劉宇昆作為漢語母語者,擁有較高的漢語語言能力。華裔家庭背景為他提供了持續而穩定的漢語習得環境。此外,在科幻文學鑒賞方面,作為一名小說家,他曾創作了很多優秀的科幻小說。因此,劉宇昆在翻譯《三體》時能夠對文本進行較好的解碼與接受。美國譯者喬爾·馬丁森(中文名:周華)是中文系的畢業生,曾在中國長期生活過,在漢語環境的浸潤下同樣能夠熟練地應用漢語。在科幻文學鑒賞能力方面,喬爾曾翻譯過劉慈欣的另一部科幻作品《球狀閃電》的節選片段,對劉慈欣的行文風格十分了解,劉慈欣曾公開表示對喬爾·馬丁森譯介《三體2:黑暗森林》的信任。由此,我們可以看出兩位譯者具備對《三體》系列良好的解碼能力。
(二)譯者的再編碼
劉宇昆與喬爾·馬丁森兩位譯者良好的解碼能力是《三體》系列英譯本能夠被譯者充分理解的重要保證。譯者對文本進行了有效的解碼后,會對文本有一個深入的理解,隨后再用另一種語言對文本進行“再編碼”,這部分的能力同樣非常重要。
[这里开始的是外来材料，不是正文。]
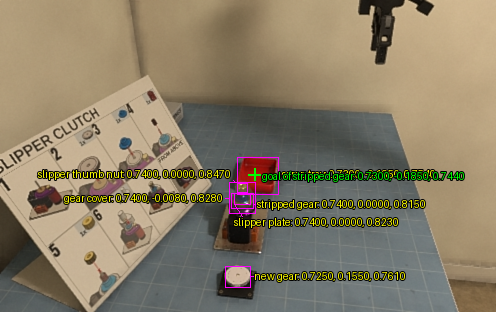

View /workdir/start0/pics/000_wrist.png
劉宇昆和喬爾·馬丁森科幻文學根底深厚,了解中國文化且能熟練運用英語,因此在“再編碼”的過程中能夠向讀者有效地傳遞信息。譯者要想順利完成“再編碼”需要運用恰當的譯介手段與譯介策略。在《三體》系列的譯介中,譯者通過自身對中國文化的理解對一部分內容進行了意義保留,沒有用當前目的語中可進行意義替代的語句翻譯。例如,在譯介過程中保留了對中國傳統節氣的意譯,將“冬至”譯為Winter Solstice, 將“驚蟄”譯為Awakening ofInsects,將“大暑”翻譯為Major Heat。同時,譯者還通過在譯本扉頁增加導讀的策略幫助海外讀者迅速抓住故事情節。跨文化的譯介過程是不能脫離文化只做單純語言翻譯的。當兩種具有明顯區別的文化交流碰撞時,極容易發生誤讀現象。《三體》系列英譯本的譯者正是抓住了漢語和英語中不同的文化基因,以此為突破口在這種不同的文化基因之上進行“再編碼”,使譯本最大限度地貼近原著,帶給讀者流暢而舒適的閱讀體驗。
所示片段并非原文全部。